ML Engineer, Agents & Reasoning
Please note: visa sponsorship is not available for this role.
This role is on-site in Berlin, Germany. We work closely as a team in person, and we expect this role to be based full-time at our Berlin office.
This role is on-site in Berlin, Germany.
Design and build agentic AI systems for autonomous materials discovery workflows in a deeptech startup.
ABOUT THE ROLE
We are a seed-stage deeptech startup at the intersection of AI, robotics, and materials science, building an advanced platform that dramatically accelerates the discovery of new materials — particularly for the energy sector. Our work combines physics-informed AI, autonomous laboratory systems, and rich multi-modal experimental data to compress decades-long R&D timelines into years.
As an ML Engineer, Agents & Reasoning, you will design and build the agentic AI systems that sit at the heart of our materials discovery workflows. You'll turn predictive models into reliable, operational decision-making agents that work alongside physical experiments, robotic systems, and scientific datasets. This is a high-ownership, end-to-end role on a small, cross-functional team of ~12–60 people based in Berlin, Germany (on-site).

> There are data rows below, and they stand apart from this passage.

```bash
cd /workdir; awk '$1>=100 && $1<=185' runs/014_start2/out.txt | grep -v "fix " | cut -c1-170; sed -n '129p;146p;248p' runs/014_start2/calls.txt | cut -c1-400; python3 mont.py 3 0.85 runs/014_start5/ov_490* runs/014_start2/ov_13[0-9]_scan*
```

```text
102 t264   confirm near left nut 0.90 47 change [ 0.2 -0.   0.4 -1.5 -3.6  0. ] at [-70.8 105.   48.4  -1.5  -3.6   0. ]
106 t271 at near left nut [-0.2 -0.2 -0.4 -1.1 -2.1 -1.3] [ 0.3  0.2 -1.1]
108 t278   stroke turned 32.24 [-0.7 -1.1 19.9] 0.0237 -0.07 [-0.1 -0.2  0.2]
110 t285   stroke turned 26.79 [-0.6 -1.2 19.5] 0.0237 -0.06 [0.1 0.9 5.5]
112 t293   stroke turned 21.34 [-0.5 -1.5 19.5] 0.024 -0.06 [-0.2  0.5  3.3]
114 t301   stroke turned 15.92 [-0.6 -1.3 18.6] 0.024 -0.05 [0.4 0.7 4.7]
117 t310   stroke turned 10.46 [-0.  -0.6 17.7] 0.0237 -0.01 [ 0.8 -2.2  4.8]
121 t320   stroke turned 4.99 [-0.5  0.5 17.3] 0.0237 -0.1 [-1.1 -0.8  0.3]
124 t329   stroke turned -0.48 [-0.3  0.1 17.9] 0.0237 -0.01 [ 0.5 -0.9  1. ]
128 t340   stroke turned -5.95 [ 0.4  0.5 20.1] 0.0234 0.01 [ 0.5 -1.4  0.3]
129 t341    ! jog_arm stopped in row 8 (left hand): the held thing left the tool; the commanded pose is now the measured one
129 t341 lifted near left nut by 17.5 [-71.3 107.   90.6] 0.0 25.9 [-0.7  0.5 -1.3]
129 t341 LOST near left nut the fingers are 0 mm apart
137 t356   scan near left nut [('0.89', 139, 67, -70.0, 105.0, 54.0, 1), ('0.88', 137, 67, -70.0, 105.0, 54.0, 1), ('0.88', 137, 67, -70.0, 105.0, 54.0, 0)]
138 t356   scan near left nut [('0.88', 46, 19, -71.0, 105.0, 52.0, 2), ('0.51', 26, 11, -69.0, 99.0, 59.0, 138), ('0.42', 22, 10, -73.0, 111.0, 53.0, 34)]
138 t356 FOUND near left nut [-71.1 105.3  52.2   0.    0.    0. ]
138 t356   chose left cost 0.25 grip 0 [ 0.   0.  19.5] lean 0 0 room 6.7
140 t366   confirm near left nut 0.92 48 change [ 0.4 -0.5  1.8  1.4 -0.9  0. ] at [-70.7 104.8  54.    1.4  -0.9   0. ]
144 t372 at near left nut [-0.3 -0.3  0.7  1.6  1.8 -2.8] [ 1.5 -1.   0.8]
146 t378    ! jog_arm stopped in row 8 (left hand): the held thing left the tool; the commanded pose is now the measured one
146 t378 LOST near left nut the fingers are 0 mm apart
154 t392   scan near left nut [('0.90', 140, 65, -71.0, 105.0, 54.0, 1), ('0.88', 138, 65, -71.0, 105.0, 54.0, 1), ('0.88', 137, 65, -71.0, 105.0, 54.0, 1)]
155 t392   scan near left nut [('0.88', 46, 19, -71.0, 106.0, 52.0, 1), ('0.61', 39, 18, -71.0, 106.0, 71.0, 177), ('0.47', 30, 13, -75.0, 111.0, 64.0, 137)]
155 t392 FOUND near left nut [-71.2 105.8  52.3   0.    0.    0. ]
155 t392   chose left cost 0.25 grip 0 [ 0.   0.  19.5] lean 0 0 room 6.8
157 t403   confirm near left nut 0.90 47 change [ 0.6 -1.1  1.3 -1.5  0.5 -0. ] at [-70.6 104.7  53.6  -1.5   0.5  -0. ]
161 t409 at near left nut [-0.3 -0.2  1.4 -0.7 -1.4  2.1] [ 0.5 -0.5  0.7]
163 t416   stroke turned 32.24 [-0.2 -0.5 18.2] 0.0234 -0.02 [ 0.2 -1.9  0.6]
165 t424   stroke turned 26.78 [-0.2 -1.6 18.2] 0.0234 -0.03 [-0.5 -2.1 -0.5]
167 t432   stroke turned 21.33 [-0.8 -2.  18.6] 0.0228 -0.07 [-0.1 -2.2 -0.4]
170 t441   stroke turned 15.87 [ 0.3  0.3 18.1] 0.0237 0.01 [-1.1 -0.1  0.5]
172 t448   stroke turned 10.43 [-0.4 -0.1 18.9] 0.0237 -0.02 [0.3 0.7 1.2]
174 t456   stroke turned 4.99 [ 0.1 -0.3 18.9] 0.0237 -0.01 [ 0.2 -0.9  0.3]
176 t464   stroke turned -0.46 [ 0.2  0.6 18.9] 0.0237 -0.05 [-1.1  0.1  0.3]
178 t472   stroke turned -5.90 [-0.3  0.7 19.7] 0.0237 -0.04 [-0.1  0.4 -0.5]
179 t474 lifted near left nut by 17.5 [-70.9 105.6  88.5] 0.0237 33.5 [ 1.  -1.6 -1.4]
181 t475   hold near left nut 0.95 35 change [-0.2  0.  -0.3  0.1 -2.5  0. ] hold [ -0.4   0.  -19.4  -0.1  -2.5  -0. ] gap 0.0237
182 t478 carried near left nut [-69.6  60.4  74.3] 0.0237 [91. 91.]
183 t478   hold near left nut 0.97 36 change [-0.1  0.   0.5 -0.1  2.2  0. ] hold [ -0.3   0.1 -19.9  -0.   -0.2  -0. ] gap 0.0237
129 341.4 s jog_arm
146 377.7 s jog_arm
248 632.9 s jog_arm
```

Please note: visa sponsorship is not available for this role.
WHAT YOU'LL DO
- Design and implement agentic systems that plan, reason, and act across real materials discovery workflows.
- Build decision-making systems that operate over experiments, simulations, and scientific datasets.
- Select next actions under uncertainty and encode when autonomy should act versus when a human should stay in the loop.
- Implement planning, control logic, and uncertainty-aware decision-making tailored to physical systems and lab environments.
- Encode operational, experimental, and safety constraints directly into agent behavior.
- Define stopping criteria, fallback strategies, and recovery mechanisms to prevent brittle behavior.
- Collaborate with AI researchers to embed predictive models into agent workflows and translate model outputs into executable actions.
- Integrate agents with laboratory automation and software systems so agent outputs drive real-world actions.
- Instrument agents with logging, monitoring, and diagnostics to support observability and debugging.
- Build evaluation frameworks that assess decision quality, learning efficiency, and system behavior — beyond simple model accuracy.
- Analyze failure cases and iterate on system design based on real-world experimental outcomes.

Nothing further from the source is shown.